第三百十二章 特命調査員ラスコー、マーカスへ 12.モルファン情報部(その1)
さて――〝面倒な思案は全て依頼人に押し付ける〟との決断によって心の平穏を取り戻したラスコーと違い、その〝面倒な思案〟を全て押し付けられた形のモルファン情報部はと言うと……これはどう控えめに言っても、平穏な心境ではいられなかった。
アナスタシア王女から振られた微妙に面倒な案件を民間人に委託し、結果として然るべき成果を得た――それはいい。
その〝得られた成果〟が色んな意味で期待以上……いや想定以上のものであった事も、まぁよしとする。
……少なくとも、依頼人として文句を言える内容ではない。
唯一つ物申したいのは……
「何で民間人がこれだけのネタを掘り出して来るんだよ……」
その内容の――腹立たしい、いや呪わしいばかりの――充実ぶりである。
それも単に量が多いというのではない。分野と言うか方向性と言うか、それが嫌になるほど多岐に亘っているのである。
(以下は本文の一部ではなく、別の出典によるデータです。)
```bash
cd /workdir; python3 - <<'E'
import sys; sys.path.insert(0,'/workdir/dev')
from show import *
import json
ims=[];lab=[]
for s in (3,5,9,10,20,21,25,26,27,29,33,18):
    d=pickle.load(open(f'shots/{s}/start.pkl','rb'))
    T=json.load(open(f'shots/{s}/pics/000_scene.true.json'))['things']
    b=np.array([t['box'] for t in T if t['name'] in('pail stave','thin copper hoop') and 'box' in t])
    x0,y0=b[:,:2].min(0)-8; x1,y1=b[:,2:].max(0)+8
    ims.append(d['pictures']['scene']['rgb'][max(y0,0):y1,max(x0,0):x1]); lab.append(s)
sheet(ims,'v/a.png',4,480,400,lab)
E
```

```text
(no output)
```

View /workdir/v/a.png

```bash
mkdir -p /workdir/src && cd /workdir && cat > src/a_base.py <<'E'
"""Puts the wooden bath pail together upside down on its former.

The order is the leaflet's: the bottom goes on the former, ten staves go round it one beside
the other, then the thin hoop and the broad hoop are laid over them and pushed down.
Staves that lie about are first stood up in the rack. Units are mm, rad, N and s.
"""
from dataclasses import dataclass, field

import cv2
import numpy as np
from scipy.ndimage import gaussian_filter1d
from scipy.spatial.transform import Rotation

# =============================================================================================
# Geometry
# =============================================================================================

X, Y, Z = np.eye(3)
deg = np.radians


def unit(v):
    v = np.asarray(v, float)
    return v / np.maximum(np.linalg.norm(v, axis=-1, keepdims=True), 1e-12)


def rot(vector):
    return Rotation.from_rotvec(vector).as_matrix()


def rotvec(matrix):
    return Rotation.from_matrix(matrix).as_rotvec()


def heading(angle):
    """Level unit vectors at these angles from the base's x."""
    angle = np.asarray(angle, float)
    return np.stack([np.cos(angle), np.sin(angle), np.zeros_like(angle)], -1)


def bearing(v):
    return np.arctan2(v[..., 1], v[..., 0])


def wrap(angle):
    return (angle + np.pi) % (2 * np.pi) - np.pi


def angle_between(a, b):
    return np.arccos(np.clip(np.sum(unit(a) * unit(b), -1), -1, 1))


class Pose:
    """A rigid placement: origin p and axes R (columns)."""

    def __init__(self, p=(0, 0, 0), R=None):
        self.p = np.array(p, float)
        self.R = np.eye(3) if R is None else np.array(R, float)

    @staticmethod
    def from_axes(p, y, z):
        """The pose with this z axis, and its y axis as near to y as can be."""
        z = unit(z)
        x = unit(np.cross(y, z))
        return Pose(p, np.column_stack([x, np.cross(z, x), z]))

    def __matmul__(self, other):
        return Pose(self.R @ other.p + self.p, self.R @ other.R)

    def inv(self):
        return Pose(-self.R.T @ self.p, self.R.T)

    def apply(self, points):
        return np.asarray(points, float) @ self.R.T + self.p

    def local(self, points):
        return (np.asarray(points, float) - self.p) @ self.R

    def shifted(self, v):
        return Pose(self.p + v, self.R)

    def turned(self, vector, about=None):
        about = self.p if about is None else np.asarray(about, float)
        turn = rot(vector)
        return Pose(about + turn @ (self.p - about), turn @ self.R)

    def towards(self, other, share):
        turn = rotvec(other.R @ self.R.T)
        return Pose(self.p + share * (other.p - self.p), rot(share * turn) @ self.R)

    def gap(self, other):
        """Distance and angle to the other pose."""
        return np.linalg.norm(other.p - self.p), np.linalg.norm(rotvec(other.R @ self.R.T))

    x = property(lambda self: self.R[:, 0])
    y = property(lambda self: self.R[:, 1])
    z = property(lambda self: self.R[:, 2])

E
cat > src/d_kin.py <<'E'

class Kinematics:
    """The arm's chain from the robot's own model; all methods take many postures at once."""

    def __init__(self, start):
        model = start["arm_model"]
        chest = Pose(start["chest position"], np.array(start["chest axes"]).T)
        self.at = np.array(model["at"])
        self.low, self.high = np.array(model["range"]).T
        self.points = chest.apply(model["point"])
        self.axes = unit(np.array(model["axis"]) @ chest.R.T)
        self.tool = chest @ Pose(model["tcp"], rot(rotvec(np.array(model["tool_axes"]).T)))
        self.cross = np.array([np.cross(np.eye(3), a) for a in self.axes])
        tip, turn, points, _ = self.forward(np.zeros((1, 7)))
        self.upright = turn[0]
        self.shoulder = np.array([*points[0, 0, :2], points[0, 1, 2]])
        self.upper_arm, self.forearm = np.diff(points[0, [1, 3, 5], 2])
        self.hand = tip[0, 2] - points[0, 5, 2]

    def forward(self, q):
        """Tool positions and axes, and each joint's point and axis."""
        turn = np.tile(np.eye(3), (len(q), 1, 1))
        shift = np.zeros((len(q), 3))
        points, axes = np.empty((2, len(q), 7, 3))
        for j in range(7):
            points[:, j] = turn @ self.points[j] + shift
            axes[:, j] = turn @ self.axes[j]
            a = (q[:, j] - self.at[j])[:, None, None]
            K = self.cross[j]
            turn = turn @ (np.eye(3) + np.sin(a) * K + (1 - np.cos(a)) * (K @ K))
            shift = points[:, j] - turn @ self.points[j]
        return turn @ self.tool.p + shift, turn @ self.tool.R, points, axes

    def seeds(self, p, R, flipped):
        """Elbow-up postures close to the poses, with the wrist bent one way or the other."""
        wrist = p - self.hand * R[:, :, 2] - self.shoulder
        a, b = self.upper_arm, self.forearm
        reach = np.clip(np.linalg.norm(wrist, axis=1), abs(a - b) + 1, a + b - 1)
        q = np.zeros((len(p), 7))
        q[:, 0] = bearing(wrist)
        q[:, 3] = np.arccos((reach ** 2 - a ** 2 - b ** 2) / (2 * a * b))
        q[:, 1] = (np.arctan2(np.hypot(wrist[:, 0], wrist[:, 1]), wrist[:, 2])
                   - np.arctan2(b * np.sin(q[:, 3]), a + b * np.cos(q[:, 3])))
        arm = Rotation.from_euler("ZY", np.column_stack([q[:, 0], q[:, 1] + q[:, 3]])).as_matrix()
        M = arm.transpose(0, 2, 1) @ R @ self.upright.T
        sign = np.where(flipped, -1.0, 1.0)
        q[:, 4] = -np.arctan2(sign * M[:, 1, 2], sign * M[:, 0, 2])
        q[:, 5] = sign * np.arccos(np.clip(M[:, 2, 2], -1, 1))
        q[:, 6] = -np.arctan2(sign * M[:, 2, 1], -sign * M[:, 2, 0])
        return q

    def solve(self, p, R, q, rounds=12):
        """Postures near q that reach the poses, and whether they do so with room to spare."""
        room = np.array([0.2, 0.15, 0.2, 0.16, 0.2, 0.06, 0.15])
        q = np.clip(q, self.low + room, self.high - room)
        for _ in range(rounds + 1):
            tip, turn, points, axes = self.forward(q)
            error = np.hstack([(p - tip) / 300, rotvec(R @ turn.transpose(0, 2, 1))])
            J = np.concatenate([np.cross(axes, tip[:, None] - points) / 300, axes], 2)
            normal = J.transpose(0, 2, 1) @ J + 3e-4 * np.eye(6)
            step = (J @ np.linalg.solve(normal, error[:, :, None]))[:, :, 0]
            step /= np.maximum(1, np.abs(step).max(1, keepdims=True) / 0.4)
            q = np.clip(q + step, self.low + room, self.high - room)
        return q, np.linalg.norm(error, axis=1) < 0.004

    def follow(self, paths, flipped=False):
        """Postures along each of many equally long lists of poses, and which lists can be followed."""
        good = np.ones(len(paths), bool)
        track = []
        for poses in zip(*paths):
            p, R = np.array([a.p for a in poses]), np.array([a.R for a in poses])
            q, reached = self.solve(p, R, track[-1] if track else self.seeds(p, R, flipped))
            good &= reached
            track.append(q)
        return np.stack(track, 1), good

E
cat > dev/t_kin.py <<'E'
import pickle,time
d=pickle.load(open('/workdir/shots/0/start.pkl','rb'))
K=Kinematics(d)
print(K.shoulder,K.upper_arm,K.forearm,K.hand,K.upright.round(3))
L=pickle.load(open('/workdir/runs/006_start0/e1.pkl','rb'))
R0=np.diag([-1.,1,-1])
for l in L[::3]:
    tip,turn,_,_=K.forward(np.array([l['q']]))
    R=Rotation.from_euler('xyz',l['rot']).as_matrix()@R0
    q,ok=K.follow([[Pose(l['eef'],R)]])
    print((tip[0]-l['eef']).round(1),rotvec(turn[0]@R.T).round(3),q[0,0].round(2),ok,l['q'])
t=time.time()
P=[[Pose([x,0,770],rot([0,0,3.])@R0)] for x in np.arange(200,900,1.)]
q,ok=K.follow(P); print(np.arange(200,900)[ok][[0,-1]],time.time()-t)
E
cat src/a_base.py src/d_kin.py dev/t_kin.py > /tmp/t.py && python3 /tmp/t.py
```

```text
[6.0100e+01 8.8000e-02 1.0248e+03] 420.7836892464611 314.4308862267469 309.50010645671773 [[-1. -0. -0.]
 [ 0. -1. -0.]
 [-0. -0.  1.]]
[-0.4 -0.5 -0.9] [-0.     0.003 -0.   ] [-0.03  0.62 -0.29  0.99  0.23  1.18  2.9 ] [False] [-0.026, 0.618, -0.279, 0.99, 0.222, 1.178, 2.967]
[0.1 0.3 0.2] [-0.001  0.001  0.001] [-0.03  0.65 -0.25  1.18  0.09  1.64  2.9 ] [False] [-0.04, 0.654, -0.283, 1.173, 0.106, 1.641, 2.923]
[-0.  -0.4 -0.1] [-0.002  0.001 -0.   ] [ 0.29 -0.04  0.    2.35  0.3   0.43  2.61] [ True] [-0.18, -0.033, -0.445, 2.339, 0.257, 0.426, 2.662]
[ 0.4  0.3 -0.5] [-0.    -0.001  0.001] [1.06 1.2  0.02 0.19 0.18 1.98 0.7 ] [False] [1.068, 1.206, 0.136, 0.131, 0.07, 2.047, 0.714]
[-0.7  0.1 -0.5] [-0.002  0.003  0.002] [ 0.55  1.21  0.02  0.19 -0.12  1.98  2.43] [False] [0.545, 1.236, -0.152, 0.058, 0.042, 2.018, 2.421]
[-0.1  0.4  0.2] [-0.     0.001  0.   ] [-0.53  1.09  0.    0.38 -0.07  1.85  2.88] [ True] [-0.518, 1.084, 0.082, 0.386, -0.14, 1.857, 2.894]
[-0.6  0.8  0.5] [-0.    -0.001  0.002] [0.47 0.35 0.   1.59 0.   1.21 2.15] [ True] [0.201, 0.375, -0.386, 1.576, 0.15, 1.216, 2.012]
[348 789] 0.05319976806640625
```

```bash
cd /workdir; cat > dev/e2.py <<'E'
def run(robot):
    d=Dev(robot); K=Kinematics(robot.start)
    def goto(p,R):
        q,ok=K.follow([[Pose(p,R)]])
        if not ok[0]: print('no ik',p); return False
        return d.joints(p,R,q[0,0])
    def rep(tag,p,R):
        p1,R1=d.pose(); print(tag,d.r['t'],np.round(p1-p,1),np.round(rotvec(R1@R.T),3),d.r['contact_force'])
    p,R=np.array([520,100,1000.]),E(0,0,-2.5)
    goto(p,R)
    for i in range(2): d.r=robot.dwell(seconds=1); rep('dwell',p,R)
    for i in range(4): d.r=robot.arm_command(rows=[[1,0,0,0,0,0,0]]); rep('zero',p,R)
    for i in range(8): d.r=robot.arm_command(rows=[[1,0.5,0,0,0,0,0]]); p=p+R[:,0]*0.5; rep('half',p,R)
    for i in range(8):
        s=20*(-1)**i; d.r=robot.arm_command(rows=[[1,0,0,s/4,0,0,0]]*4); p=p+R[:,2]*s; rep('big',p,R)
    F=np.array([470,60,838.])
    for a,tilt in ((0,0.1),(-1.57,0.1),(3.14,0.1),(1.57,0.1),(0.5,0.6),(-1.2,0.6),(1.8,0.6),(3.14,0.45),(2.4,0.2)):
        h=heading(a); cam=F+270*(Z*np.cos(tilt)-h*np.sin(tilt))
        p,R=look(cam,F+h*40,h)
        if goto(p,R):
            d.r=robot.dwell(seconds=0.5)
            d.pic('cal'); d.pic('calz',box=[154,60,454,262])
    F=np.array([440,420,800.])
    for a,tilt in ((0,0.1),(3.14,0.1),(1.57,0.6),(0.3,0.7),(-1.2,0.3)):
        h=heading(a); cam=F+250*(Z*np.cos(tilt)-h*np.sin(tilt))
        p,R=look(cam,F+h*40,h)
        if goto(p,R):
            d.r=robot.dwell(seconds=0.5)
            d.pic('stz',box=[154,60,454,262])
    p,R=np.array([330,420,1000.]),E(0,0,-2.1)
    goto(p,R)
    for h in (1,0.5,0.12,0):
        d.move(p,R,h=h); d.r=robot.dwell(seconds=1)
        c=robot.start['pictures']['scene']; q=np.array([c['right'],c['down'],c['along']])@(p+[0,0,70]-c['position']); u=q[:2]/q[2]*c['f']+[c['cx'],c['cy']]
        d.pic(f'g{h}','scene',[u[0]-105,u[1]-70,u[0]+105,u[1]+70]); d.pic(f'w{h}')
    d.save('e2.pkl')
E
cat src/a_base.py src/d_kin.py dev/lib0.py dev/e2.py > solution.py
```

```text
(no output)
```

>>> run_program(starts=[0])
「いや、寧ろこれらが〝民間人ですら入手できる〟内容だという事が問題だろう。特に秘密にされている訳ではなく、一般的に周知されている事実だという事なんだからな」
「一般人云々には少し疑問もあるが……大筋ではそうだな」
「うむ、オープンな情報という事はつまり、誰憚るところの無い大っぴらな思潮だという事だからな」
――という意見もありはしたが、彼らの本音は唯一つ。
「に、しても……能くもここまで多種多様なネタを……」
「腕利きの情報屋という評判に偽りは無かったようだな」
「後始末をさせられる側としては痛し痒しなんだがな」
だがしかし、ラスコーに依頼すると決めたのは自分たちなんだし、文句を言うのは筋違いである。それくらいの分別は弁えている彼らは、溜息を吐いて本分である情報の吟味に移るのであった。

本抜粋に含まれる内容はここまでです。